SAN FRANCISCO – HyperSat LLC emerged from stealth mode in September to announce it raised $85 million to launch two high-resolution hyperspectral imaging satellites in 2020.
“We wanted to wait until we raised the entire amount to put up the first two satellites before we went public,” Derek Woods, HyperSat chief executive, told SpaceNews. “There’s a lot of interest and a lot of new entrants. It seemed to make sense to stay in stealth mode until we were fully financed.”
National Oceanic and Atmospheric Administration awarded HyperSat a license in 2016 to provide hyperspectral data to the U.S. government with a resolution of four meters and to commercial customers with ten-meter resolution, Woods said. “We think it is certainly a groundbreaking step to be able to do that from space,” he added.
Since acquiring the license, HyperSat executives have been surveying the market, conducting engineering studies and developing their satellite bus and payload, Woods said.
With funding now in hand, company executives are meeting with manufacturers to discuss building the 200- to 300-kilogram satellites. They also are talking to launch providers about sending the spacecraft into low Earth orbit, between 500 and 600 kilometers.
“We have some flexibility because we are small enough to rideshare,” Woods said.
In recent years, several companies, including Satellogic, Cosine, Planetary Resources, NorStar Space Data and HypSpecIQ announced plans for hyperspectral imaging constellations.
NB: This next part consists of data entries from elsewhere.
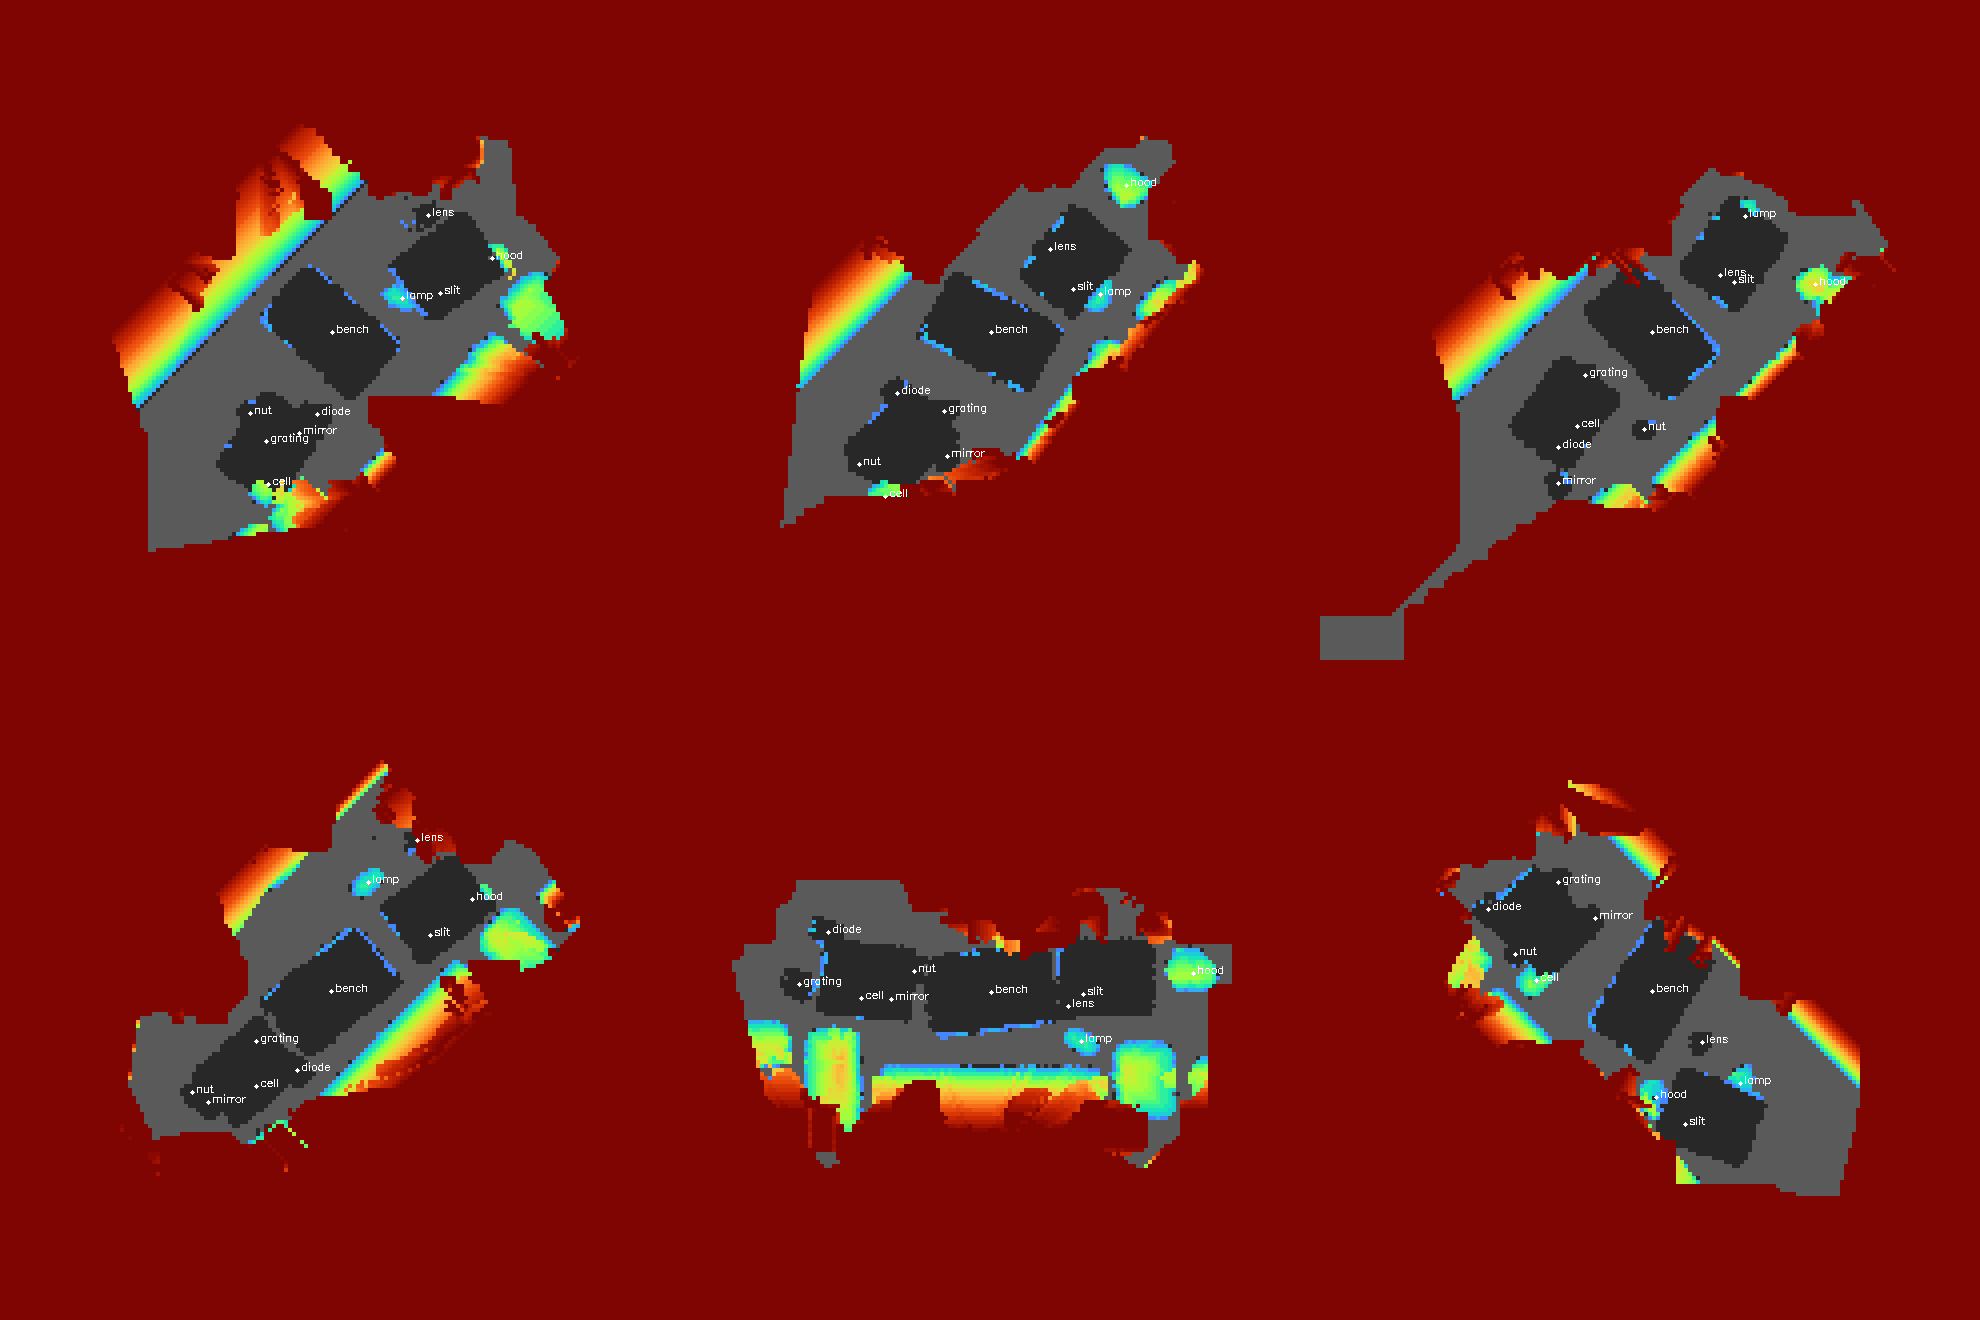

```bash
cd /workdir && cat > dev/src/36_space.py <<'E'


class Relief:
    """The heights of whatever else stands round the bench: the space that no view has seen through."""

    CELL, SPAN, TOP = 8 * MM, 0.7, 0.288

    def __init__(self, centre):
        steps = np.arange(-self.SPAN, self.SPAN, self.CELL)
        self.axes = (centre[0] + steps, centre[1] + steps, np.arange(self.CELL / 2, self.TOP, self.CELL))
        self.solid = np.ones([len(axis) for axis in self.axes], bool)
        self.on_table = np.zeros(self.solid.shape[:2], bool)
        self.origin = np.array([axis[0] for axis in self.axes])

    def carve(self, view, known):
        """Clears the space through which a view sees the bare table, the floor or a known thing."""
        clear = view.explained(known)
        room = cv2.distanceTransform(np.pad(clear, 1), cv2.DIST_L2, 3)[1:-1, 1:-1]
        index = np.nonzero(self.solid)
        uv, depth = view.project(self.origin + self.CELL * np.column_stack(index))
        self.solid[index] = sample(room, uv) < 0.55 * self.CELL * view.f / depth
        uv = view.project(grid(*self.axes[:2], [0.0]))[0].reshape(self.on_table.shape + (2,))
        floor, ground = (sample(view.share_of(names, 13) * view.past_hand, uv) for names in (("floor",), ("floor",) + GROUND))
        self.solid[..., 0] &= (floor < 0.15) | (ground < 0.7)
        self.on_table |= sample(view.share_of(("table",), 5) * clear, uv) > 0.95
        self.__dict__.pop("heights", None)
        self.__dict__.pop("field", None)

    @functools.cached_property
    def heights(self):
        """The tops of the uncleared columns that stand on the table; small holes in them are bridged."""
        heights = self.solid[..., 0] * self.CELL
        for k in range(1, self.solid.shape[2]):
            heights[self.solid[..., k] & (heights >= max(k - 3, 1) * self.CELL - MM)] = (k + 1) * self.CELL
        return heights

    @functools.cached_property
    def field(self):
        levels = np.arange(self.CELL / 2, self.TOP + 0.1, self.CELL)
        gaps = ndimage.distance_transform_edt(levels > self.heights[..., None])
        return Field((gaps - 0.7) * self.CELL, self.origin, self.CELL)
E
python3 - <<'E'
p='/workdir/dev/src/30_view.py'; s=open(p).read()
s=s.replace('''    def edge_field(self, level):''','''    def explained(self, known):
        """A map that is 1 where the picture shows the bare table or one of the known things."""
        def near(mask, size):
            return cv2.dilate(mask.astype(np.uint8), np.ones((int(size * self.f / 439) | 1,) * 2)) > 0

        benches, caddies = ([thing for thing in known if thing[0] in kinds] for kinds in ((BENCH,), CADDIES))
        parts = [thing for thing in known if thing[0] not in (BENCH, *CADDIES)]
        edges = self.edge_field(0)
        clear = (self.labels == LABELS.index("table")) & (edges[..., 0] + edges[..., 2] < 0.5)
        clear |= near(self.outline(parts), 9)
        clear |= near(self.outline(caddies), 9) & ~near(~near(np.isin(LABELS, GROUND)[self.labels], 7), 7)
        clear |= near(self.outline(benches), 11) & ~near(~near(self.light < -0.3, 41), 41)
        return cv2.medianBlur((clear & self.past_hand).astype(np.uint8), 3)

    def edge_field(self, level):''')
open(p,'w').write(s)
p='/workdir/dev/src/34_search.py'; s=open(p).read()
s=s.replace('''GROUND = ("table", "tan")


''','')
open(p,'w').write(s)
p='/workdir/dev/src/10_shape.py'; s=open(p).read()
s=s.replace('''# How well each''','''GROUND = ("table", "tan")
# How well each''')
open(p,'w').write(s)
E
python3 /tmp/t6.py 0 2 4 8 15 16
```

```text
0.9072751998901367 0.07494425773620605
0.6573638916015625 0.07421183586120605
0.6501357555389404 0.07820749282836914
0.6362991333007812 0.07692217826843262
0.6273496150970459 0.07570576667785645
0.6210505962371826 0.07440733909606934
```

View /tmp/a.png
Not all of them have panned out.
NorStar of Montreal announced in August it raised $52 million, including $13 million from the Government of Quebec, for a 40-satellite constellation for Earth observation and tracking space objects. The Dutch firm Cosine released the first images in April from a miniature hyperspectral camera on a GomX-4B nanosatellite. Satellogic of Argentina raised $27 million in 2017 for a hyperspectral constellation.
HySpecIQ ordered two Boeing satellites in 2014 before a downturn in the energy market prompted the Washington-based startup to put its plans on hold. Planetary Resources of Redmond, Washington, pivoted away from Earth observation in 2017 to focus on asteroid prospecting.
While some of the early hyperspectral startups were struggling, HyperSat was “taking the time to refine the offering and the technology,” Woods said. “There’s no doubt about the demand and the need for hyperspectral.”
Defense and intelligence agencies as well as agriculture giants, natural resource prospectors and energy companies gather hyperspectral data with airborne sensors. Satellites would provide far more data at a lower cost per image than airborne sensors, Woods said.
Recent advances in computer processing and reductions in the cost of data storage work in HyperSat’s favor because space-based hyperspectral sensors produce a flood of data delivered in the form of three-dimensional data cubes, Woods said.